10. Het mondstuk/>
10.3 De onderdelen
De ring met zijn beide randen bepaalt het comfort voor de lippen van het moderne mondstuk. Een dikkere rand biedt meer comfort, maar is minder flexibel voor de amplitude van de lipuiteinden. De cup is na de keelholte en mondholte een derde luchtbuffer. In de Middeleeuwen had men niet meer dan een ronde kelk ter beschikking. Daarna is de cup gemodificeerd. Het verloop van de cup is bepalend voor de luchtsnelheid. Is de cup vlak, dan is er een hoge druk en verlaat de lucht moeilijker het mondstuk. Is de cup diep en rond, dan verlaat de lucht makkelijker het mondstuk. Is de cup echt conisch, direct taps naar nauw toelopend, dan verlaat de lucht gemakkelijk het mondstuk, wat voor een bugel en in mindere mate voor een cornet van belang is.

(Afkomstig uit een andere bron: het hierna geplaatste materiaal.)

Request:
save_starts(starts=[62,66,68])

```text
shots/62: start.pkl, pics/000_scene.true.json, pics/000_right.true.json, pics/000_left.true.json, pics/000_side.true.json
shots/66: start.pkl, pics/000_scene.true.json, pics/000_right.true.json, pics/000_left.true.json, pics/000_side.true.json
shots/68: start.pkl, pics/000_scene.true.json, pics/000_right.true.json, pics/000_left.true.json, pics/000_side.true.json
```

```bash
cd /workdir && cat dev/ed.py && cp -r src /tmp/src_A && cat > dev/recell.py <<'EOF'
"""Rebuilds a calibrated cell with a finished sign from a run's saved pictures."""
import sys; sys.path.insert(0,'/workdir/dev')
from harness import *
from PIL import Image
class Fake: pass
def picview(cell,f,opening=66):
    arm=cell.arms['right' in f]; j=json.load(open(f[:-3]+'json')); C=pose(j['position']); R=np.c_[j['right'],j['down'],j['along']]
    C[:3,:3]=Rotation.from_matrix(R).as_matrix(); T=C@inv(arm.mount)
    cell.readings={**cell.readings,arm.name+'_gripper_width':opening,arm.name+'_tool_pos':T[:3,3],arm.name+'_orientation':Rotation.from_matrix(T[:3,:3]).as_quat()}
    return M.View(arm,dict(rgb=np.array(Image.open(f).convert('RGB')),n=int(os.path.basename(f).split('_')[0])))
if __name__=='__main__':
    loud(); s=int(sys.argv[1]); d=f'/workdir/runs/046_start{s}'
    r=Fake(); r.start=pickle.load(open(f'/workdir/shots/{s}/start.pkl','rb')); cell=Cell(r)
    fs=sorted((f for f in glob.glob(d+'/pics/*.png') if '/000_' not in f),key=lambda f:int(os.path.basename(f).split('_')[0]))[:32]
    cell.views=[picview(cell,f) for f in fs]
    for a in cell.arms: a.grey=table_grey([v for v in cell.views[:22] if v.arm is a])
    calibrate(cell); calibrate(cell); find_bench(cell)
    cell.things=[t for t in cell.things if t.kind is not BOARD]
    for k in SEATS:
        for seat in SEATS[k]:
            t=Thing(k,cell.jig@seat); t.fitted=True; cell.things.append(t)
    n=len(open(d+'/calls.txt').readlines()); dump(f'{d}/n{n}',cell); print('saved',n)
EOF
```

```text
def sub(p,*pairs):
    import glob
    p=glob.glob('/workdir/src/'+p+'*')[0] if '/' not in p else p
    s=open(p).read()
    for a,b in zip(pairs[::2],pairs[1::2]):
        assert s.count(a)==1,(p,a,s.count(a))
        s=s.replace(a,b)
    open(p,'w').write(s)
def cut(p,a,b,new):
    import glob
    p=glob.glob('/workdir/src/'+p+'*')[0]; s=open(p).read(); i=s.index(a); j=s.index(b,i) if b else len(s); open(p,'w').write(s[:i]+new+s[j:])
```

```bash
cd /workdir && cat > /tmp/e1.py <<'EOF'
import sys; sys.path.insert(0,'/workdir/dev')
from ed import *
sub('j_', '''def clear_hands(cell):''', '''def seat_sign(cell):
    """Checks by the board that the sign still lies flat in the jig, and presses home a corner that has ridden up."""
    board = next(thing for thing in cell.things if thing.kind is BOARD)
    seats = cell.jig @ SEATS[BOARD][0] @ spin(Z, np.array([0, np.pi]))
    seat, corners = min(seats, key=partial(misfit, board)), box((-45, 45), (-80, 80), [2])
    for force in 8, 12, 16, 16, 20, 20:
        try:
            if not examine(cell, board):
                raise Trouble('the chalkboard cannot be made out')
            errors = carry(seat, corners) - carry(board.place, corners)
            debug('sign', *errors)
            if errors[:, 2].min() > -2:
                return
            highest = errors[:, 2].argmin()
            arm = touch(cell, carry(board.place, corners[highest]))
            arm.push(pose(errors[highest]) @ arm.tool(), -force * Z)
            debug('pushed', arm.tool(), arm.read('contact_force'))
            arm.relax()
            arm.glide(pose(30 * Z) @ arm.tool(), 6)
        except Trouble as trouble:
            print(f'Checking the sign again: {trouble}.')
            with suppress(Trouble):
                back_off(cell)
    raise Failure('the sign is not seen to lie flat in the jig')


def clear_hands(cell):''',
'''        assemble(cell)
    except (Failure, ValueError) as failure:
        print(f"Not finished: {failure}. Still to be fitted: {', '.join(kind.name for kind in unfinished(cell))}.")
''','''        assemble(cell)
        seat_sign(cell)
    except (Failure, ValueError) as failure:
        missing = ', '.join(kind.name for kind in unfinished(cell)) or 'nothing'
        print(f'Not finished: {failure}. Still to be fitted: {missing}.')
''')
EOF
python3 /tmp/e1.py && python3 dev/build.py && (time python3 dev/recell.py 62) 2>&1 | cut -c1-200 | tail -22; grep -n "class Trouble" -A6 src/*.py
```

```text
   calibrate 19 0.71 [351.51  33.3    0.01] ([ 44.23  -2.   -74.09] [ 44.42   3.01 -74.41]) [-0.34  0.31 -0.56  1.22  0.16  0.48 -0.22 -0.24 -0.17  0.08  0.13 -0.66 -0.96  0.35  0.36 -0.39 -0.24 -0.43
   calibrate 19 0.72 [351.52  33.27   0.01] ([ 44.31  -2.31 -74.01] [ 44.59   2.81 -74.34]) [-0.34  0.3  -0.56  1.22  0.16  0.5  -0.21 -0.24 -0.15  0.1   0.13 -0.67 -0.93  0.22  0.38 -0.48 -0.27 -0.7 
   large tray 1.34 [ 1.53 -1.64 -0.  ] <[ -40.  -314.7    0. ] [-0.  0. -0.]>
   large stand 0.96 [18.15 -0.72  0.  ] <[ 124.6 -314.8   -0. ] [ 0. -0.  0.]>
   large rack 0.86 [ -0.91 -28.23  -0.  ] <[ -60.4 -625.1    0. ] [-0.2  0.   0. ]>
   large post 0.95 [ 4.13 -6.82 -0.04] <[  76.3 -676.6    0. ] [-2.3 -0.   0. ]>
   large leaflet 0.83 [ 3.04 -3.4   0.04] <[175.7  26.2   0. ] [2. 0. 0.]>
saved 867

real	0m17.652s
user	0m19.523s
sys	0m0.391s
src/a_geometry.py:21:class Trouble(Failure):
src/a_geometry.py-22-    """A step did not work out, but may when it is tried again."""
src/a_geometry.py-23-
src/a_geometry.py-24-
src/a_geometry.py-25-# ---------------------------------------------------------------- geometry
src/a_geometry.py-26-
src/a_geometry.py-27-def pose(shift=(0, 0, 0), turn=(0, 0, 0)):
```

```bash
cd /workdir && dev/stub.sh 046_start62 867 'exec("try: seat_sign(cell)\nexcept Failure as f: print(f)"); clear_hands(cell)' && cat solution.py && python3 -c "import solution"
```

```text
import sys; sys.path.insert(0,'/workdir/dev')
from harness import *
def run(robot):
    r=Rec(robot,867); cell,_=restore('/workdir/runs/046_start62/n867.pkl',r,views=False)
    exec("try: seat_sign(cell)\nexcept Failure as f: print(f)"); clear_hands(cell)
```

De double cup is een mondstuk met in feite twee cups achter elkaar. De overgangsrand geeft een extra versnelling aan de luchtmoleculen en wordt vaak toegepast voor het hogere, schrille werk. Louis Armstrong imitators gebruiken dit soort mondstukken vaak voor het beroemde L.A. in zijn toon.
De boring, de doorgang naar de backbore, is mede bepalend voor de luchtdoorgang, de drukopbouw en het volume van de toon. Er zijn talloze combinaties mogelijk en iedereen moet zuiver individueel een keuze maken. Hoe meer variaties, hoe meer keuze en hoe gemakkelijker voor de blazer. Hoe scherper de breekhoekcoëfficient tussen cup en boring is, hoe scherper de toon zal worden als gevolg van het Bernouilli-effect.
De backbore is het uitgeboorde deel in de schacht. Hoe verder het uitgeboord is, hoe meer aanzuigende werking uit de cup van het mondstuk naar het instrument komt. Dit is geschikt voor mensen met veel lucht. Hier hoort een grotere, bredere klank bij.
Voor de uitgebreide fysica verwijs ik naar hoofdstuk 20 van Arthur H. Benade´s “Fundamentals of musical acoustics”. Uitgever is Dover Publications Inc., New York. ISBN 0/486/26484 X. In het hoofdstuk over fysica behandel ik de belangrijkste aspecten.